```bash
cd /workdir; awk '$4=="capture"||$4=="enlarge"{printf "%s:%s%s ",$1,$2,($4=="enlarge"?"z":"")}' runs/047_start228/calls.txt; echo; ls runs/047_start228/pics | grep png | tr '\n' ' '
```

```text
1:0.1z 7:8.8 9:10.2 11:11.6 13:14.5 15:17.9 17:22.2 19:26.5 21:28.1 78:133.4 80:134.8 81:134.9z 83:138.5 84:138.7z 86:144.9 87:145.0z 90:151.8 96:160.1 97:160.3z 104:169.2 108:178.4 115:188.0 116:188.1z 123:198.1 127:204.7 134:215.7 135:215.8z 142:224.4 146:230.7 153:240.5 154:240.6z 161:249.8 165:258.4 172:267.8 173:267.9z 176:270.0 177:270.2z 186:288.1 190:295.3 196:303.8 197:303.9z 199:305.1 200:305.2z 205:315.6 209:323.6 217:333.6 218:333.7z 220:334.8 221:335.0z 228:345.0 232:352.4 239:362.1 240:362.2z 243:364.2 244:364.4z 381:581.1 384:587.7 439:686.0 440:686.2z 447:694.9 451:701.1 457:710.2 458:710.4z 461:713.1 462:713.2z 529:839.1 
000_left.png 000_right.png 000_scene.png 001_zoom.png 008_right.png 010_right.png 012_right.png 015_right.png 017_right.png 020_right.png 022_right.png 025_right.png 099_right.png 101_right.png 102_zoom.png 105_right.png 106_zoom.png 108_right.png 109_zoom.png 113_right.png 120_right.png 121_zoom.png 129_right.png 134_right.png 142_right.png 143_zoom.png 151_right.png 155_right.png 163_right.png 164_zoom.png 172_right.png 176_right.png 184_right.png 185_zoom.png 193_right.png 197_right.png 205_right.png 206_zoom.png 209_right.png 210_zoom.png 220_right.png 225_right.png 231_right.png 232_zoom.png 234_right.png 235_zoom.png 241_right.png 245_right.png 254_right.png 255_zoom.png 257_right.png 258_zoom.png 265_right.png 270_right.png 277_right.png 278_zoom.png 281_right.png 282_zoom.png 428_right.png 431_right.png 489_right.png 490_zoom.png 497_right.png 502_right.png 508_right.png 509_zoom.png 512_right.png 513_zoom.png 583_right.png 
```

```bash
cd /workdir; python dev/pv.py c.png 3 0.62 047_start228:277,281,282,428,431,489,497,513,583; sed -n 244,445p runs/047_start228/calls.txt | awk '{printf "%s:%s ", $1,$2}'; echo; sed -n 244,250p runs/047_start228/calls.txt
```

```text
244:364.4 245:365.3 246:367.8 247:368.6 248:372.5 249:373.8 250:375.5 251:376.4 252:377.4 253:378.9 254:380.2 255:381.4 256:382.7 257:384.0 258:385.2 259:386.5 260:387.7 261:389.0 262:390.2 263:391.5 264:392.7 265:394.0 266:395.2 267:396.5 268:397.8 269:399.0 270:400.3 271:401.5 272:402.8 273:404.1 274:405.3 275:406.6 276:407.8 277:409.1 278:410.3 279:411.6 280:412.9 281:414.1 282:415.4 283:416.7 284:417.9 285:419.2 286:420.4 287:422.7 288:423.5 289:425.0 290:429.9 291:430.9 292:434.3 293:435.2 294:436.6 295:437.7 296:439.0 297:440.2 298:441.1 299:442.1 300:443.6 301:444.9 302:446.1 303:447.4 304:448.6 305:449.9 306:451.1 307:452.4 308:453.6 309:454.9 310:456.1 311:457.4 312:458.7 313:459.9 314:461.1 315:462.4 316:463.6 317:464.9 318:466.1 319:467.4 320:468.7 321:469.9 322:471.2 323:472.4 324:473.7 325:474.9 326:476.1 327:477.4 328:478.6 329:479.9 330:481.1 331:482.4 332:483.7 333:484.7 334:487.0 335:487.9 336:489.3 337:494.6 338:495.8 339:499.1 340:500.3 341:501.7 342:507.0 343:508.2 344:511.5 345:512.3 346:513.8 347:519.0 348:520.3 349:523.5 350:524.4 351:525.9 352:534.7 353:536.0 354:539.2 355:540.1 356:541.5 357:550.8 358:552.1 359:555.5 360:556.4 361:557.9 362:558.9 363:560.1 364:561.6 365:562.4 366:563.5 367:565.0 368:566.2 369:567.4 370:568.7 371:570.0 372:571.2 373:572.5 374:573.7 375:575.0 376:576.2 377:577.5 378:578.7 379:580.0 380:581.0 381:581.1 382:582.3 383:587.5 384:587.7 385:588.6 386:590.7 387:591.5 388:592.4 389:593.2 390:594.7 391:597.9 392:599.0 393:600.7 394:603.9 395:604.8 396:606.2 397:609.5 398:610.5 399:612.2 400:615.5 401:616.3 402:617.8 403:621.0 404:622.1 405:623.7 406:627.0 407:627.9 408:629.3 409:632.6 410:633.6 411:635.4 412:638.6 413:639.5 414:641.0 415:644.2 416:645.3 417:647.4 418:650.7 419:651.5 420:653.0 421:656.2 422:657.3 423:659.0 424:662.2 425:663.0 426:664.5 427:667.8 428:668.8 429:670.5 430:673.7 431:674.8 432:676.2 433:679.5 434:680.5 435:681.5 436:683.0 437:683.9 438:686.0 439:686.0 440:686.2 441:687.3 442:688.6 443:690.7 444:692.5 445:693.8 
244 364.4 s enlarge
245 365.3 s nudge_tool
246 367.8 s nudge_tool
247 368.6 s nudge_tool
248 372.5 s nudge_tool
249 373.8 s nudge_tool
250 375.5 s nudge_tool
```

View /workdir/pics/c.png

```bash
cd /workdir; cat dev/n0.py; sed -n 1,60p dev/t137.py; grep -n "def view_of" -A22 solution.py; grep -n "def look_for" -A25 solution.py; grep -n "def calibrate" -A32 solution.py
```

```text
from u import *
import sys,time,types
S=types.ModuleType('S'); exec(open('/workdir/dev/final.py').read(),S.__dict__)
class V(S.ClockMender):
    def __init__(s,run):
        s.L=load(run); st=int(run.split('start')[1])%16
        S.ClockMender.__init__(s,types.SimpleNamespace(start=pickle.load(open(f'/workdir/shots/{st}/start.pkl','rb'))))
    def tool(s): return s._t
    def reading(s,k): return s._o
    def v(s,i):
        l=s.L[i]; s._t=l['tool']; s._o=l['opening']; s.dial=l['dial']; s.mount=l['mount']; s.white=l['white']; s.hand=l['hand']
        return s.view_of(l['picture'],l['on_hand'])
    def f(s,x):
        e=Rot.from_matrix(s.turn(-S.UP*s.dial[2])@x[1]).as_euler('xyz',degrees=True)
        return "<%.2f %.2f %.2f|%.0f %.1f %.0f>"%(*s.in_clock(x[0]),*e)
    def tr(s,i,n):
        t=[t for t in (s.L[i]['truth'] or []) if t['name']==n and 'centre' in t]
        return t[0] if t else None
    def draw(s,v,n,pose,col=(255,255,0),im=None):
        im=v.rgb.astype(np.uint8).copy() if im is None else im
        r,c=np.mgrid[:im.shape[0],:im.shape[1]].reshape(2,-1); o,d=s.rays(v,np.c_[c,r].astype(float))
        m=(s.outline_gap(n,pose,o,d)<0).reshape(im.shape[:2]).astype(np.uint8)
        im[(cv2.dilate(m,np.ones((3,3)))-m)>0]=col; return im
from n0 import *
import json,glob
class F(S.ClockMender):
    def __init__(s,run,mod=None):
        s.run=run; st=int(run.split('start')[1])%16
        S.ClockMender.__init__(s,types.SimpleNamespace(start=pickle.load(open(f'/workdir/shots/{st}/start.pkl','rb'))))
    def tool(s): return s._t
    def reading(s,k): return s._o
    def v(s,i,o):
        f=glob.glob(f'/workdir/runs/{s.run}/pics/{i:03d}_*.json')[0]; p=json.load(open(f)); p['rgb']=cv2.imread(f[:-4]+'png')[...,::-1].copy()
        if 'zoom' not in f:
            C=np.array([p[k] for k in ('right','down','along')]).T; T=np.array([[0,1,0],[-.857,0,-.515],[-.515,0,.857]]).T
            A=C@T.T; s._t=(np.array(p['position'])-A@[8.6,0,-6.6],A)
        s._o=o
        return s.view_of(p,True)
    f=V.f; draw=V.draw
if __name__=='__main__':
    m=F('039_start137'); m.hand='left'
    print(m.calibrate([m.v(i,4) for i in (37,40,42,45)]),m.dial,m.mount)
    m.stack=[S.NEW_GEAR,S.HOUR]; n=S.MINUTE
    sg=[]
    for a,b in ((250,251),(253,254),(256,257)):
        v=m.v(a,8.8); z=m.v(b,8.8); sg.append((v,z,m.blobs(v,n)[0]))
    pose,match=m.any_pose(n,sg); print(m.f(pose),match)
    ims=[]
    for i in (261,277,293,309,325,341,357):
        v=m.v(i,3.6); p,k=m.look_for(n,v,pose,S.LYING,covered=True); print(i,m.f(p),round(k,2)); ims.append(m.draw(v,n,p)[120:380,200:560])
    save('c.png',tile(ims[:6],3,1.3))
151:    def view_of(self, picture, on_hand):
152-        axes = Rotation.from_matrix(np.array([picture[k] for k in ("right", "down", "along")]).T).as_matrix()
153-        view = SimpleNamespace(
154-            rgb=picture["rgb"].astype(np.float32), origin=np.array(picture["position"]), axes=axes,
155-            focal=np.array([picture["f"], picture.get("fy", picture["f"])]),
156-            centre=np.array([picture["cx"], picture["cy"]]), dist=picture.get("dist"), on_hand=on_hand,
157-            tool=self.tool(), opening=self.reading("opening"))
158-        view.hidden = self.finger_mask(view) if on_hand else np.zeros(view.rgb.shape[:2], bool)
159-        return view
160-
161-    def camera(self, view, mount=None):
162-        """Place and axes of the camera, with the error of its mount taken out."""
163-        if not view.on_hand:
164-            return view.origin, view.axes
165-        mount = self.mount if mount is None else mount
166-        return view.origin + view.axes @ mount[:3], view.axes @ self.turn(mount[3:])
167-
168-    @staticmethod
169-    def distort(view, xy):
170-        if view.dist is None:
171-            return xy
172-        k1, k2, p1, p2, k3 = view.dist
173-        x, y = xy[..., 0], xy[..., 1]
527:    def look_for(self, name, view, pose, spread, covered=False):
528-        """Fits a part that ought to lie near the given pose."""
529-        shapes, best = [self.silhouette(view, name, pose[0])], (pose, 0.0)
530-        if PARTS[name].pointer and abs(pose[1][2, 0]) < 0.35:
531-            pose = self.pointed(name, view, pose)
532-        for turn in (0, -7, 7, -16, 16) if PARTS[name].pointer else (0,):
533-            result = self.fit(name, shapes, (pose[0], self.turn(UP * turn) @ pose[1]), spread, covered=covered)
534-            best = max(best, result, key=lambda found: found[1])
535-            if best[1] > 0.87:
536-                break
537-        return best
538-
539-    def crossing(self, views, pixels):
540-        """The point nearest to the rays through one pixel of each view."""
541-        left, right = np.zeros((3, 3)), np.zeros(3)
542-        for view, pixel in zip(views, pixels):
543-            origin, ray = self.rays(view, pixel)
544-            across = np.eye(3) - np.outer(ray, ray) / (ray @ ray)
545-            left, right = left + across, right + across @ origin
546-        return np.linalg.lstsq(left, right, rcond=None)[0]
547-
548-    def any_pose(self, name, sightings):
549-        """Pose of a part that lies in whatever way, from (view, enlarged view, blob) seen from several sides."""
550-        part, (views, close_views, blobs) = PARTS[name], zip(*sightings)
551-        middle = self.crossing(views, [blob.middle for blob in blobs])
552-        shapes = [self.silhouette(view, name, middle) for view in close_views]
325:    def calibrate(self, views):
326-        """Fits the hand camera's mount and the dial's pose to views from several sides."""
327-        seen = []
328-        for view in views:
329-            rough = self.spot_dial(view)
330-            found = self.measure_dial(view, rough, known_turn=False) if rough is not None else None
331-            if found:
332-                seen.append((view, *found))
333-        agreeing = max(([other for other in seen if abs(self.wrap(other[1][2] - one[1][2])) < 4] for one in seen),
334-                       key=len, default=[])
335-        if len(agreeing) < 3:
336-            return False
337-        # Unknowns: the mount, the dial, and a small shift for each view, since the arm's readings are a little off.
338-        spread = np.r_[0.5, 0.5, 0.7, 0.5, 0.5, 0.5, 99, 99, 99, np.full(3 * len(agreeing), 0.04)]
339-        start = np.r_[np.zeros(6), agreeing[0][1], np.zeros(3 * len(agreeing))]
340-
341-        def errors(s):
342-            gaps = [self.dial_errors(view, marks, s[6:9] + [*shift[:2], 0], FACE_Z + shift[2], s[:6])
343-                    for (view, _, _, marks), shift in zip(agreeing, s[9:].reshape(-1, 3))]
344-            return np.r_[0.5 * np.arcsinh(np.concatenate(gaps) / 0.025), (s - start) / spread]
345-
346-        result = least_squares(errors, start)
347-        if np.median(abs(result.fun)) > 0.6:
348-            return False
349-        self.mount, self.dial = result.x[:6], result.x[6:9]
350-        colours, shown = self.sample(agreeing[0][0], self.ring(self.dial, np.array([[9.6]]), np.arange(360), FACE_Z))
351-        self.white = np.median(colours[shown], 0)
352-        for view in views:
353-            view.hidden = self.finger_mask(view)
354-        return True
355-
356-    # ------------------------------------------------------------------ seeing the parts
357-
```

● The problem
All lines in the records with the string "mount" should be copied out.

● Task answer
        l=s.L[i]; s._t=l['tool']; s._o=l['opening']; s.dial=l['dial']; s.mount=l['mount']; s.white=l['white']; s.hand=l['hand']
    print(m.calibrate([m.v(i,4) for i in (37,40,42,45)]),m.dial,m.mount)
161-    def camera(self, view, mount=None):
162-        """Place and axes of the camera, with the error of its mount taken out."""
165-        mount = self.mount if mount is None else mount
166-        return view.origin + view.axes @ mount[:3], view.axes @ self.turn(mount[3:])
326-        """Fits the hand camera's mount and the dial's pose to views from several sides."""
337-        # Unknowns: the mount, the dial, and a small shift for each view, since the arm's readings are a little off.
349-        self.mount, self.dial = result.x[:6], result.x[6:9]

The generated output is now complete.